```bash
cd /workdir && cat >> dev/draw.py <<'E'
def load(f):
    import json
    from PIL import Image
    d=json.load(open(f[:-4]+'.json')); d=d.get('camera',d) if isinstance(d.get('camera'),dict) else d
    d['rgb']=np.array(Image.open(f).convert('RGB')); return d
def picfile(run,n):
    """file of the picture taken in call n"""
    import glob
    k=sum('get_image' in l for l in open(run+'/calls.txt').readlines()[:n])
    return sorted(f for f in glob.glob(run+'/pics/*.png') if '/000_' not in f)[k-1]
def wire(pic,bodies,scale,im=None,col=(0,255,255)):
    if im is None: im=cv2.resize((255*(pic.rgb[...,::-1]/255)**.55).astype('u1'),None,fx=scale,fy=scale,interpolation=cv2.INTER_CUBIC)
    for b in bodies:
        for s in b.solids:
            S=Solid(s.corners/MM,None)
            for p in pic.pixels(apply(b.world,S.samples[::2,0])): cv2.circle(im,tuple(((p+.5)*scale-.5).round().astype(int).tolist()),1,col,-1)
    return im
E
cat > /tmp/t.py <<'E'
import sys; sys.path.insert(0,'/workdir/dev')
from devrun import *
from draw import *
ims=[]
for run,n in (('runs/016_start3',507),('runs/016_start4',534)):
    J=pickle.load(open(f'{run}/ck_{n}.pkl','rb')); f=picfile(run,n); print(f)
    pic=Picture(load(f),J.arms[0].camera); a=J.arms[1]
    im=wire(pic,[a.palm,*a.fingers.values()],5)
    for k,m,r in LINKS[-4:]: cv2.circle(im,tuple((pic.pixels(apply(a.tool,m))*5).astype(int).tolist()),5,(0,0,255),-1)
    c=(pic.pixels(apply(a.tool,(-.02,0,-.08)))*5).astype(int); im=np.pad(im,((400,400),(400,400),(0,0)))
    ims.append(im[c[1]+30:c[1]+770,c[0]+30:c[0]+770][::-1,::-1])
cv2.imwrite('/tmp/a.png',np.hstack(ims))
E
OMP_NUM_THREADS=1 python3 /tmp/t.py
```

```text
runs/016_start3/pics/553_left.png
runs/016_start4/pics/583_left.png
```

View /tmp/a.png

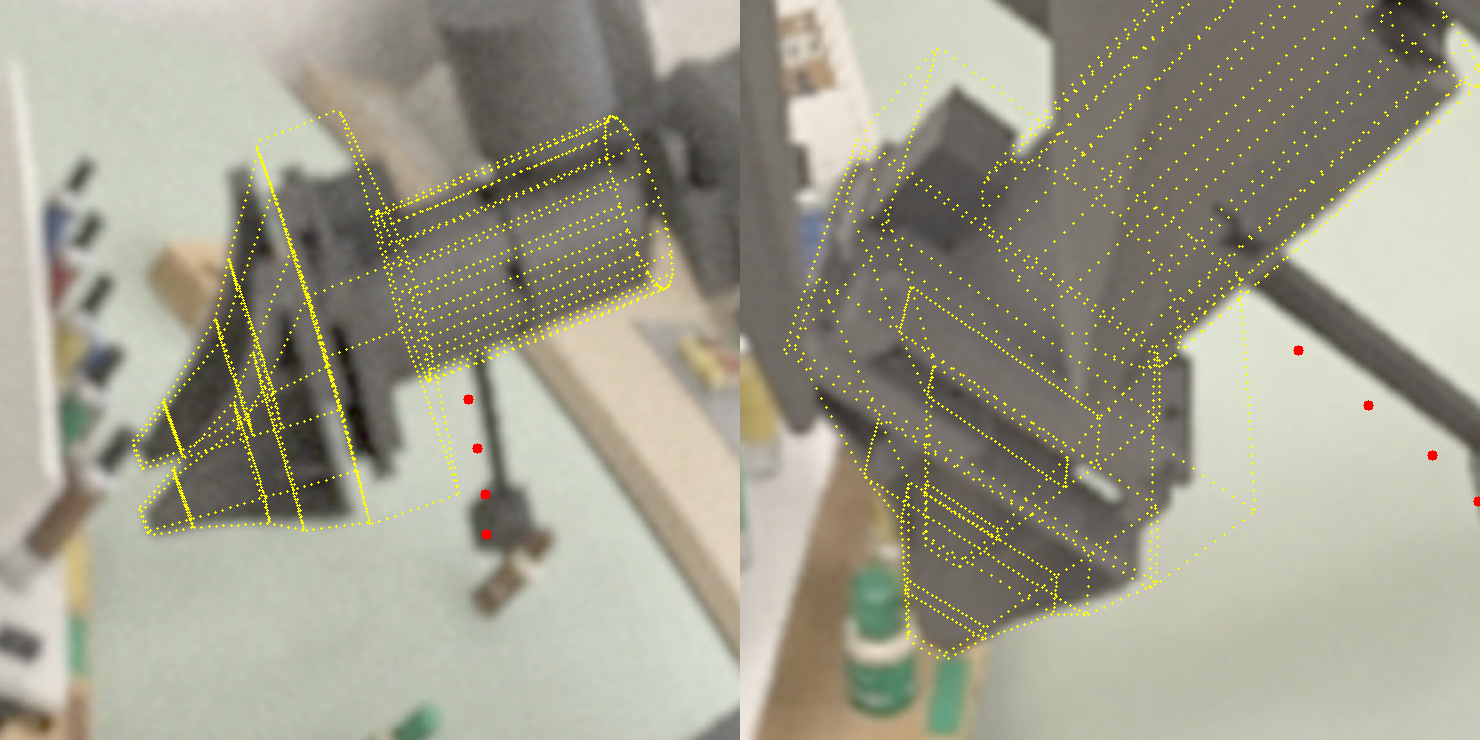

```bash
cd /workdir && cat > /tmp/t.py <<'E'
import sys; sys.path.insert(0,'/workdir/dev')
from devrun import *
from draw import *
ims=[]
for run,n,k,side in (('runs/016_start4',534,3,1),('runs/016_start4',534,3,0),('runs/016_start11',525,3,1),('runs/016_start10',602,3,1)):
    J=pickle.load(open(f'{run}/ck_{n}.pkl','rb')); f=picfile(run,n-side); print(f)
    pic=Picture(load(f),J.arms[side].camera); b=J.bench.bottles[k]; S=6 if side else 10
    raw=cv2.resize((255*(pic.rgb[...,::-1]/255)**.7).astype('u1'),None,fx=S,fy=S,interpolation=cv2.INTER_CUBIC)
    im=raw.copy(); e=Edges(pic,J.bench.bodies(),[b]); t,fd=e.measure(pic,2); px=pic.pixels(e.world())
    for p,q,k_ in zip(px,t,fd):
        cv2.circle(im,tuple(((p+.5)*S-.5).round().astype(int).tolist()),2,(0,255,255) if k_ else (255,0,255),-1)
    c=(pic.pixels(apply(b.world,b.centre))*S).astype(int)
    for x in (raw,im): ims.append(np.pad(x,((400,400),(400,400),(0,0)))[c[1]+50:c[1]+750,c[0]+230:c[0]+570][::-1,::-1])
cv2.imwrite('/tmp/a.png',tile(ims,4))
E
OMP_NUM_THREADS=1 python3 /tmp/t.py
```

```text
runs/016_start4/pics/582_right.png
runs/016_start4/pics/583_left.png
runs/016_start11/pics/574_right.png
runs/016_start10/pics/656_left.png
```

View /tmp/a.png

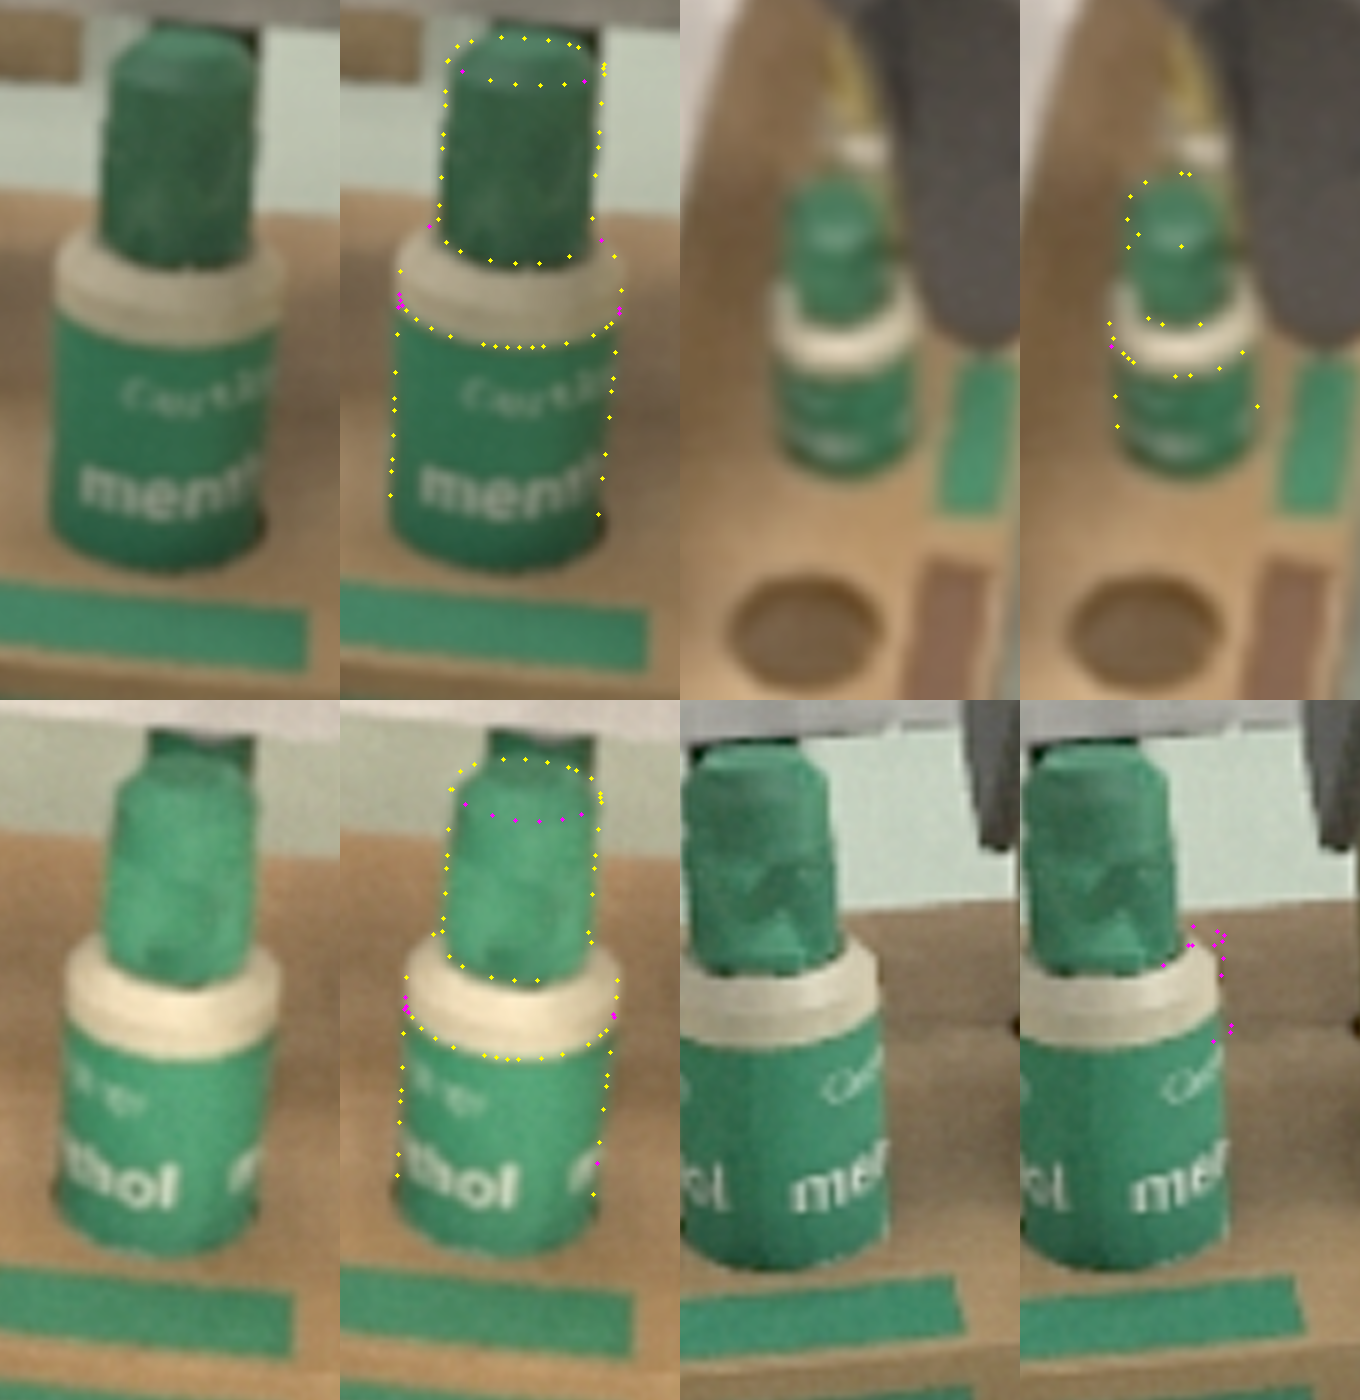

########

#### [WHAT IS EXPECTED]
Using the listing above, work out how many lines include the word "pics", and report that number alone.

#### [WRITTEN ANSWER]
7